Почему я склонен во всем обвинять себя? Потому, что в моем мире нет никого, кому я мог бы бросить обвинение? Может, я и в том виноват, что из-за угла слева неожиданно вывернула машина, ни марки, ни цвета которой я не успел разглядеть, потому что удар последовал гораздо быстрее, чем я мог сообразить и оценить происходившее? Я до сих пор понятия не имею, что это была за машина и почему мчалась, как на пожар. Понятия не имею, кто сидел за рулем: мужчина или женщина. Отделался ли водитель легким испугом, а может, лежит в соседней палате или погиб? Если погиб, его судьба оказалась лучше моей. Глупая мысль, но она застряла в сознании.

Странно (а может, вполне естественно?), что за двести тридцать семь дней никто ни разу в этой палате не заговорил о виновнике аварии, никто ни разу ни в каком контексте не упомянул его имени, не назвал марку и цвет машины, ни слова не сказал о судебном процессе (должен ведь был состояться процесс, если произошла авария, в результате которой водитель впал в тяжелейшую кому!). Будто все, кто входил в палату, давали зарок не упоминать здесь о случившемся. И Алена, и Лера говорили о чем угодно — о колледже и мальчиках, порванных колготках и невымытой посуде, — но ни разу не вспомнили тот день. О том, что Алена получила перелом руки и многочисленные мелкие порезы разбитым стеклом, а Лера только сильно ударилась грудью о спинку переднего сиденья, я узнал из разговоров врачей в первый же день, когда ко мне вернулось сознание (именно тогда — для всех — я впал в кому). Но они ни слова не произнесли о том, какой была вторая машина: марка, цвет, кто сидел за рулем…

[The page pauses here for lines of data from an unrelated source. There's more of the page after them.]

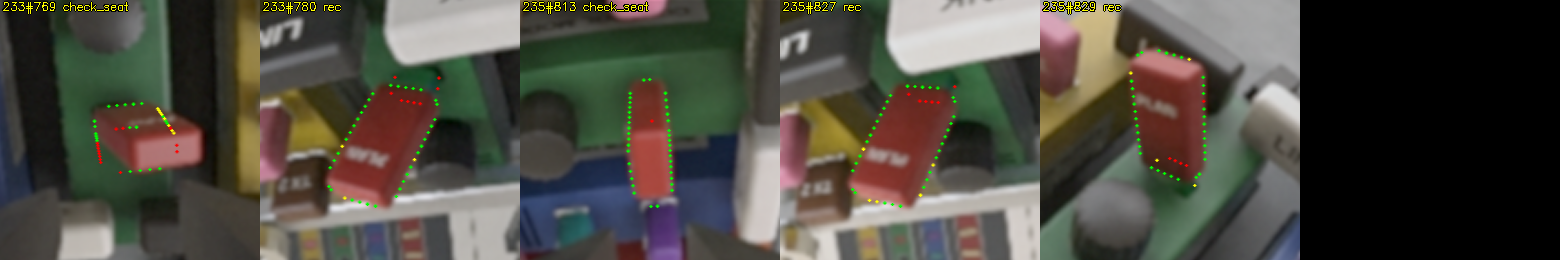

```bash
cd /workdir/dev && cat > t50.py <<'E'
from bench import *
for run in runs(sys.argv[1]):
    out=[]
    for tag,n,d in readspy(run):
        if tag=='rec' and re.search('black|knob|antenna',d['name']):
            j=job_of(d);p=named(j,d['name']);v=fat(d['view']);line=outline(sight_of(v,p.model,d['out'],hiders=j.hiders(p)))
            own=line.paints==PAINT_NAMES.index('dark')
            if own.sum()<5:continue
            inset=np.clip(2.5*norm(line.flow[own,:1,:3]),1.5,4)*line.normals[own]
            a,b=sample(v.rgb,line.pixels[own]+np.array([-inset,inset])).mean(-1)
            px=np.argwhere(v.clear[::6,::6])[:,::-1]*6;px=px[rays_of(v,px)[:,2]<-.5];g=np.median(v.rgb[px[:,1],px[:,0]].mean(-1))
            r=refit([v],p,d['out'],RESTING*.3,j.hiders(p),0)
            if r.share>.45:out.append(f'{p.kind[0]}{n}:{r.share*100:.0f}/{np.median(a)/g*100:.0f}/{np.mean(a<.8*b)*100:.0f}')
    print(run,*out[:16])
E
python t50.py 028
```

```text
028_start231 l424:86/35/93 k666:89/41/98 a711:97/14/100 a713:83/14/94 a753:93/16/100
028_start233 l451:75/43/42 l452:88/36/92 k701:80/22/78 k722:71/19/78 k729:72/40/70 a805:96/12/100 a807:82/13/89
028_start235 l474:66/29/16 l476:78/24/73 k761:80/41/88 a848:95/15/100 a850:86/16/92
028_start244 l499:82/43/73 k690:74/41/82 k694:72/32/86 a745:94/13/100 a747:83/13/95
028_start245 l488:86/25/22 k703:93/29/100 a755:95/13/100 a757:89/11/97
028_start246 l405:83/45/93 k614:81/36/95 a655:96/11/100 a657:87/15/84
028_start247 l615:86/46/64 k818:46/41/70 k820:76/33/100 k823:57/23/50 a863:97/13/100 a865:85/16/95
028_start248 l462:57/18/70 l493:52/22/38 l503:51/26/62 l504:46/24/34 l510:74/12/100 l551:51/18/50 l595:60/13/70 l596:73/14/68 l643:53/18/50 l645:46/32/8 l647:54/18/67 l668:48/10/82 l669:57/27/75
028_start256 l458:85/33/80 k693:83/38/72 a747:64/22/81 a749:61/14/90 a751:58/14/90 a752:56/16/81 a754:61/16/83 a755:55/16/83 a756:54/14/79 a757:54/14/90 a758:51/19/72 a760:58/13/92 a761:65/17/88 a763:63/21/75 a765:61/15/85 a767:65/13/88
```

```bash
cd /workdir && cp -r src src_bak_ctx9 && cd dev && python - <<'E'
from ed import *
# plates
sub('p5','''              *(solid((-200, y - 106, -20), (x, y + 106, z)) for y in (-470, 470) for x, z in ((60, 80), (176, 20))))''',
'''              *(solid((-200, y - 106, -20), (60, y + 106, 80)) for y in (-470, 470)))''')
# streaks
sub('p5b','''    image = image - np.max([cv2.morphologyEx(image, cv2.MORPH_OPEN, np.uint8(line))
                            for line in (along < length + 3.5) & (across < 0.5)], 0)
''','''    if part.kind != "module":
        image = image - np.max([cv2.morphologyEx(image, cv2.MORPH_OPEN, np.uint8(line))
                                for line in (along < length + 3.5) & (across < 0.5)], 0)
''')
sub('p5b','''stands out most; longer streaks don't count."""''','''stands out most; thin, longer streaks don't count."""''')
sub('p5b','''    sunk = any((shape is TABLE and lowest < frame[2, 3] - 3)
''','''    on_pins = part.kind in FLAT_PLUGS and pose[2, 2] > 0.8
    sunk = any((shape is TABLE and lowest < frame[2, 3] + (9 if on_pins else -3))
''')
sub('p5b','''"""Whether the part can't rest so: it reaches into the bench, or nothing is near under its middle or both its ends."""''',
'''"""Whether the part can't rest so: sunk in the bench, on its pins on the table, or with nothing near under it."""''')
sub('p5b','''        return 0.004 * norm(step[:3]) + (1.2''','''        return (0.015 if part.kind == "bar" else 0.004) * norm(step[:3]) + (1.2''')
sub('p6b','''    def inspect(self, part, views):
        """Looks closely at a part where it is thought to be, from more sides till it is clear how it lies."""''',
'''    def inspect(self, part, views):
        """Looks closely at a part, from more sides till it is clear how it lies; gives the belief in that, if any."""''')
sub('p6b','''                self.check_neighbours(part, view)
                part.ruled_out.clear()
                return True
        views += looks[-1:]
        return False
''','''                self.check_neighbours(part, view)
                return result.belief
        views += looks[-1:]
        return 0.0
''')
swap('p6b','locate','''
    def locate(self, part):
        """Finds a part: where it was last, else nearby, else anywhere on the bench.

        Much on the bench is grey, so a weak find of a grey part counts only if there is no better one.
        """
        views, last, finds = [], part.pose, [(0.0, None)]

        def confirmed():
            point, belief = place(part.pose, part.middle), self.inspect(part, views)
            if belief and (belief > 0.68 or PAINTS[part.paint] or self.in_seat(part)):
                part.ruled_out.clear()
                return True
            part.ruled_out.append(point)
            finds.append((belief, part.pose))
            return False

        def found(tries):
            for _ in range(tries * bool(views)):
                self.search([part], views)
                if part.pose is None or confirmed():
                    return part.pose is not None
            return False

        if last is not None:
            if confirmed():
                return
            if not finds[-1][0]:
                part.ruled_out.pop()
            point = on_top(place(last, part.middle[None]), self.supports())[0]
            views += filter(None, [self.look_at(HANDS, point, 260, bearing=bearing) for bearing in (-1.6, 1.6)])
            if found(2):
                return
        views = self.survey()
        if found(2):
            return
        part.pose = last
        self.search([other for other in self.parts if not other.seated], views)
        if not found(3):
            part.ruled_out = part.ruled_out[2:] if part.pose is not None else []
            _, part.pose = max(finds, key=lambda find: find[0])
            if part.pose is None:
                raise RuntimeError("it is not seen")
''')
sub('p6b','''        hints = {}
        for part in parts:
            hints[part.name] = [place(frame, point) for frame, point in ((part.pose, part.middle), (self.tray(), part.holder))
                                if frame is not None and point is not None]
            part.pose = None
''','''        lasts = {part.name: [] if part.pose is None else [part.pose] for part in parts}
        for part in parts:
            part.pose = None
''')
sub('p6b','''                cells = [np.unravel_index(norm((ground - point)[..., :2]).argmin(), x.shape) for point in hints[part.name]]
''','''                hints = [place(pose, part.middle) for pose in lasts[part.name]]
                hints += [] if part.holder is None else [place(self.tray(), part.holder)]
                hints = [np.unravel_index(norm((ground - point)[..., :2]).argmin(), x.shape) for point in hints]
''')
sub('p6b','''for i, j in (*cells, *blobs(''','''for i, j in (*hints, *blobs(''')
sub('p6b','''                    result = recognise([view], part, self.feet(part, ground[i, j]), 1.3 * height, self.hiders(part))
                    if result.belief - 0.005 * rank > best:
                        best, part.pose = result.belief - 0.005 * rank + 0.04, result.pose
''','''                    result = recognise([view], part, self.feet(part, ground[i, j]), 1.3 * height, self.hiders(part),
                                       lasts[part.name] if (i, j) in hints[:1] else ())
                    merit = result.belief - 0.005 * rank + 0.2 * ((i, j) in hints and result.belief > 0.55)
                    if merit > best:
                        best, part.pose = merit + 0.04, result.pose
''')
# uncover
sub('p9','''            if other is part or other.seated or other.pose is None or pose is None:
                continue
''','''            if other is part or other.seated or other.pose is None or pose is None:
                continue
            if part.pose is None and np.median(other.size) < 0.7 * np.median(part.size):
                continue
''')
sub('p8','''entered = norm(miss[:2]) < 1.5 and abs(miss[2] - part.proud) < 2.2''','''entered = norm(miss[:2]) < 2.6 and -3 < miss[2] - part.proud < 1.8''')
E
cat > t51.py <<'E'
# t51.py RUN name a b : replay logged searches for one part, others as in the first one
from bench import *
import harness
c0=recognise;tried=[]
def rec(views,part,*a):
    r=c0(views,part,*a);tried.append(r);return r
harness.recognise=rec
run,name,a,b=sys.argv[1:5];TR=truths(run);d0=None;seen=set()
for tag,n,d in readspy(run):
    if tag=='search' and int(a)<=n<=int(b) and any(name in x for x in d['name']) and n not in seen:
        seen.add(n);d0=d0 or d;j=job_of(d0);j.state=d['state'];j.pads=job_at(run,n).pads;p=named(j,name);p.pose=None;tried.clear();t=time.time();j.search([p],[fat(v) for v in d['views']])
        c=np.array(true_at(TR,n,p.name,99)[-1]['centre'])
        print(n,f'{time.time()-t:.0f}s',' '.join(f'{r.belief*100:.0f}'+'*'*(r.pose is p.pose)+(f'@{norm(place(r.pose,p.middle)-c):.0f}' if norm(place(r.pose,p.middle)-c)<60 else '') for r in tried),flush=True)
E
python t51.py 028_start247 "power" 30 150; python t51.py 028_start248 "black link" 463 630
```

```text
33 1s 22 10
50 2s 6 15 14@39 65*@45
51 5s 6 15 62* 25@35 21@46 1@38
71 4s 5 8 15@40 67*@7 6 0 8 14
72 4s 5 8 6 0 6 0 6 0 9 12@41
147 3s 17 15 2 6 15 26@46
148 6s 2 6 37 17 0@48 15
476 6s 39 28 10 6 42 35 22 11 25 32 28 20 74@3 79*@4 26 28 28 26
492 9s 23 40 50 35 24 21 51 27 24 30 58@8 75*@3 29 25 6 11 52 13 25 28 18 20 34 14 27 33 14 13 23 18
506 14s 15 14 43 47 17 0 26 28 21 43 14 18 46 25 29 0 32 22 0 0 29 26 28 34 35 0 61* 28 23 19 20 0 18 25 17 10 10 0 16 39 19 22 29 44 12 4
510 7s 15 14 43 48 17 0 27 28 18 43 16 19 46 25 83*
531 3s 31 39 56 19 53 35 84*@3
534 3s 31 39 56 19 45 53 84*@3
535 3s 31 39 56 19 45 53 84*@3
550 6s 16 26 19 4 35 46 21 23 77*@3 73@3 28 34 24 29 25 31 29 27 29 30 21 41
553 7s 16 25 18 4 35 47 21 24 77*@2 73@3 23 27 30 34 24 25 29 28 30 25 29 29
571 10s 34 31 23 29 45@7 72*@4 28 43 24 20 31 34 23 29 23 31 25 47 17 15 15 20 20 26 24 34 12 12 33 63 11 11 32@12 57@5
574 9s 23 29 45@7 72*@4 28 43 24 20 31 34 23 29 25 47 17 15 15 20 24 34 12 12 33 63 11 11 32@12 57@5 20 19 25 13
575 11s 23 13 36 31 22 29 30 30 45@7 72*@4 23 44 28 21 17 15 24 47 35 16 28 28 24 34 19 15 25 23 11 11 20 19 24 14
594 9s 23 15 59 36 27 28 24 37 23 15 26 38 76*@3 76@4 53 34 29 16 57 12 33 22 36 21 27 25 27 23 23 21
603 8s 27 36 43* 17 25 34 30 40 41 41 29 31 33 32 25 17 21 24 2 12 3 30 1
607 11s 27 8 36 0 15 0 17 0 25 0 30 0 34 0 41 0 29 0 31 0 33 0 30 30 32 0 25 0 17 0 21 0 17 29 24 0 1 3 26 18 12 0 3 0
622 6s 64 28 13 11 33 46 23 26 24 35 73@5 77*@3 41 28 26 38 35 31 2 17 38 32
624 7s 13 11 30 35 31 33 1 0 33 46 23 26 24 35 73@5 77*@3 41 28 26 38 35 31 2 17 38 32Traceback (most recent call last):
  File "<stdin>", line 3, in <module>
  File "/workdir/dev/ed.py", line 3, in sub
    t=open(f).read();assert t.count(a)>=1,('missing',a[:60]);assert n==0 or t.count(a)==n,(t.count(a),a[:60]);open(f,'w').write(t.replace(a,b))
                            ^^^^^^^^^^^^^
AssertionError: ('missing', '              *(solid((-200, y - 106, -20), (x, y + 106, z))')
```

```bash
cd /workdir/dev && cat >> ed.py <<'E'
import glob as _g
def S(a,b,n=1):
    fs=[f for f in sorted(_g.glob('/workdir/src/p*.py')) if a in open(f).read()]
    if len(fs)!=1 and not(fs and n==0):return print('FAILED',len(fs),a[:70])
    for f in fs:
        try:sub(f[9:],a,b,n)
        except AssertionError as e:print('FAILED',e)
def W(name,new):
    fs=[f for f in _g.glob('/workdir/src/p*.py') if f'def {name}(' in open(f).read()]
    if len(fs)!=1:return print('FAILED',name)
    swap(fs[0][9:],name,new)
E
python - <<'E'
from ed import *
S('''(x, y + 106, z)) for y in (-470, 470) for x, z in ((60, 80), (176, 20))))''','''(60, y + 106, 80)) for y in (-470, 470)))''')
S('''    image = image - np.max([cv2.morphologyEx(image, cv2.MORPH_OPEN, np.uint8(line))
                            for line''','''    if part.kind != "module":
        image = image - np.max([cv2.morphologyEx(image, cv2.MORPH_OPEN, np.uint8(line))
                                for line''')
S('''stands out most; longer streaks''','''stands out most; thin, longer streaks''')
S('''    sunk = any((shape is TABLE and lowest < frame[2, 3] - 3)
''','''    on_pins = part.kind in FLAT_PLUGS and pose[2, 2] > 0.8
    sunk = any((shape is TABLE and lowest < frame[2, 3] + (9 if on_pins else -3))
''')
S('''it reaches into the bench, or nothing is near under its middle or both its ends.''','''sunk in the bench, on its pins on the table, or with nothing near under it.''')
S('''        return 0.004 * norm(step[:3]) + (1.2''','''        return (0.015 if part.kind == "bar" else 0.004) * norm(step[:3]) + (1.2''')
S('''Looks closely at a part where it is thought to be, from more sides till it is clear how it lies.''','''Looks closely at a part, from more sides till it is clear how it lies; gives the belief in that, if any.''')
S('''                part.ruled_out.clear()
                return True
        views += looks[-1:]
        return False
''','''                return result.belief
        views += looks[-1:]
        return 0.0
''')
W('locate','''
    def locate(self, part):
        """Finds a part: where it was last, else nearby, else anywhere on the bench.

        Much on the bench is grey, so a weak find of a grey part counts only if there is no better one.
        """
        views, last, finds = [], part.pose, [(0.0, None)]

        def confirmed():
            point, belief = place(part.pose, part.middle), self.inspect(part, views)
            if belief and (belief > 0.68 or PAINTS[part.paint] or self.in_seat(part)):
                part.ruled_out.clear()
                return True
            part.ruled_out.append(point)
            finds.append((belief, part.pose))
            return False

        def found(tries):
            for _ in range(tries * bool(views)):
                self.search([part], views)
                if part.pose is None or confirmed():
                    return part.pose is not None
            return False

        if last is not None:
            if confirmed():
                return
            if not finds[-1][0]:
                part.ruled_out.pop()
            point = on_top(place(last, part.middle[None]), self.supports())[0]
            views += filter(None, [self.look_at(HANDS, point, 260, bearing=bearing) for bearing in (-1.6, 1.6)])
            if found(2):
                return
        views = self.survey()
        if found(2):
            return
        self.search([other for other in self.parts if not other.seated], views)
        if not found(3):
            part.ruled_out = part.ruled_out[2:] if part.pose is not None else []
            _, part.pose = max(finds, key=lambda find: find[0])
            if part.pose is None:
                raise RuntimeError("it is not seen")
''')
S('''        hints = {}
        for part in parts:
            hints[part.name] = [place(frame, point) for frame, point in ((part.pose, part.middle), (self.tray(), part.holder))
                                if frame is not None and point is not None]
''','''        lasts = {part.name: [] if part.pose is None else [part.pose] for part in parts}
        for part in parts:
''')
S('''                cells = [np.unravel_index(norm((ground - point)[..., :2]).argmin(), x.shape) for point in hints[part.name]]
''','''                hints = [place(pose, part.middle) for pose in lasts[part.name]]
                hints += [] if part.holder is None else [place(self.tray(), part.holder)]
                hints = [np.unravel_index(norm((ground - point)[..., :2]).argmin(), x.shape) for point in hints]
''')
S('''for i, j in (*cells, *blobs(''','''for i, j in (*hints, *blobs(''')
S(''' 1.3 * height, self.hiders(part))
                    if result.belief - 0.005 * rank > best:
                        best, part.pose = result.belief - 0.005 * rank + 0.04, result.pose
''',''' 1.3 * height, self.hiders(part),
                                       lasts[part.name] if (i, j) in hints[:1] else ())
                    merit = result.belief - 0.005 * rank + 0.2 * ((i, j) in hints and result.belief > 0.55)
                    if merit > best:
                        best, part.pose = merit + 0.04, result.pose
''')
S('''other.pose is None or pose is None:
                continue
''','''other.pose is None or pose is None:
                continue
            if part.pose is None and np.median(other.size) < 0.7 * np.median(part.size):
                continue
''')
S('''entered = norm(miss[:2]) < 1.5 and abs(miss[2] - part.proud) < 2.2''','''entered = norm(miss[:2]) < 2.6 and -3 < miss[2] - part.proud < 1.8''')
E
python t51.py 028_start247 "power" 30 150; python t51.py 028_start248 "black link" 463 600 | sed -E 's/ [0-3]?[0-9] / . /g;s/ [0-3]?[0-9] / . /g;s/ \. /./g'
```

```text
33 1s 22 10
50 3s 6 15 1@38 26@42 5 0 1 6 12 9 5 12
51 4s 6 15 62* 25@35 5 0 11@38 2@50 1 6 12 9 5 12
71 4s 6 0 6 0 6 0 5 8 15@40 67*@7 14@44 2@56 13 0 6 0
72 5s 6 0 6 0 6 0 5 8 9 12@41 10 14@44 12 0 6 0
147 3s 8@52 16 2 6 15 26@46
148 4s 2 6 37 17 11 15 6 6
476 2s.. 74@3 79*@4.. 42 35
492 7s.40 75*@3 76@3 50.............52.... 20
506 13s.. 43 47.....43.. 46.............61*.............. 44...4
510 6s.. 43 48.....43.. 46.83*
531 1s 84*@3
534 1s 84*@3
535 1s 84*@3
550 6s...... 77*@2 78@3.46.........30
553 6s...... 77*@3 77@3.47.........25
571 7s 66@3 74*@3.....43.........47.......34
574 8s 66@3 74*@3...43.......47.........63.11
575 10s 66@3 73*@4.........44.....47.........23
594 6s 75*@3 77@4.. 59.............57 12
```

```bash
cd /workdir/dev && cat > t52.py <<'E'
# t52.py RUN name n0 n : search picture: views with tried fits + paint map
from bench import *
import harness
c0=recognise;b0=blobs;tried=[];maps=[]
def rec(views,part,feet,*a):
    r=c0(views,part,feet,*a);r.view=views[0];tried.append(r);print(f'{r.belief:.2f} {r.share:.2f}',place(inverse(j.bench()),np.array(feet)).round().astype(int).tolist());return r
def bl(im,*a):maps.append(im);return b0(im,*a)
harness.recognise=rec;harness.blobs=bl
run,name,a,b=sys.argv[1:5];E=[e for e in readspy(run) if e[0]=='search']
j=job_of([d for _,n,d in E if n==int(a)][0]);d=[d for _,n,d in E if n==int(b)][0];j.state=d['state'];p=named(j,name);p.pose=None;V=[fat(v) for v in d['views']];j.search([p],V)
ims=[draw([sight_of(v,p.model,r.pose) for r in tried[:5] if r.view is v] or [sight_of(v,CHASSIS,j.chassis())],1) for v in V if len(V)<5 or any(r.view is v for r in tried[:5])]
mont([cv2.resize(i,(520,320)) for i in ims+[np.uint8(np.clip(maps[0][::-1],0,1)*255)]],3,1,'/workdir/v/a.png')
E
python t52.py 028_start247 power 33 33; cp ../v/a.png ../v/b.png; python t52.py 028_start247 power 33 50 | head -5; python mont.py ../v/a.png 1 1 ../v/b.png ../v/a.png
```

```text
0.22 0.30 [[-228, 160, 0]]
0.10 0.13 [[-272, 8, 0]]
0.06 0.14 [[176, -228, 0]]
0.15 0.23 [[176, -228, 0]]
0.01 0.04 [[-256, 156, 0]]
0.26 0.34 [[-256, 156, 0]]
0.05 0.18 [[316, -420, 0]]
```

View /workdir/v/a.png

Наверно, я и не должен был это знать?


Седьмую теорему мне нужно доказать сегодня, сейчас. Если первые шесть развивали инфинитное исчисление как математическую дисциплину, создавали принципы, приемы, возможности обращения с бесконечно большими числами и объектами, то седьмая связала математику с физической реальностью. И для ее доказательства недостаточно основного и параметрического аппарата инфинитного анализа, необходимо привлечь законы квантовой физики, некоторые численные соотношения, в частности и те, которые до недавнего времени считались нерелевантными, поскольку приводили к бесконечно большим величинам. Теперь, с помощью шести уже доказанных теорем, можно воспользоваться физически якобы некорректными величинами, чтобы…

Это «чтобы» и является предметом доказательства, а также, парадоксальным образом, входит в систему доказательства и становится способом.

И потому мне страшно. Будь я здоров, сидел бы сейчас в своем кабинете на факультете математики, видел бы на экране компьютера результат доказательства шестой теоремы, и для доказательства седьмой отправился бы к Хемстеду в биологическую лабораторию — перейти Паркс Роудс и углубиться в аллею. Над дверью горел бы транспарант «Не входить. Идет эксперимент», и, прежде чем набрать знакомый код, я позвонил бы Ноэлю на мобильный и спросил, свободен ли он и может ли уделить мне время.

«Конечно, — ответил бы он и спросил бы: — Сколько?»

Он привык, что я обращаюсь к нему, попав в трудную ситуацию, а такое случалось довольно часто в первые годы нашего с Аленой пребывания в Оксфорде, когда британская финансовая система представлялась мне темным лесом, в котором легко не только заблудиться, но и сломать себе шею, споткнувшись о какую-нибудь корягу.

«С деньгами у меня все в порядке, — сказал бы я, — мне нужна твоя профессиональная помощь. Для доказательства теоремы нужно использовать животное. Обезьяну или собаку».

Ноэль высоко поднял бы брови и пристально посмотрел бы мне в глаза.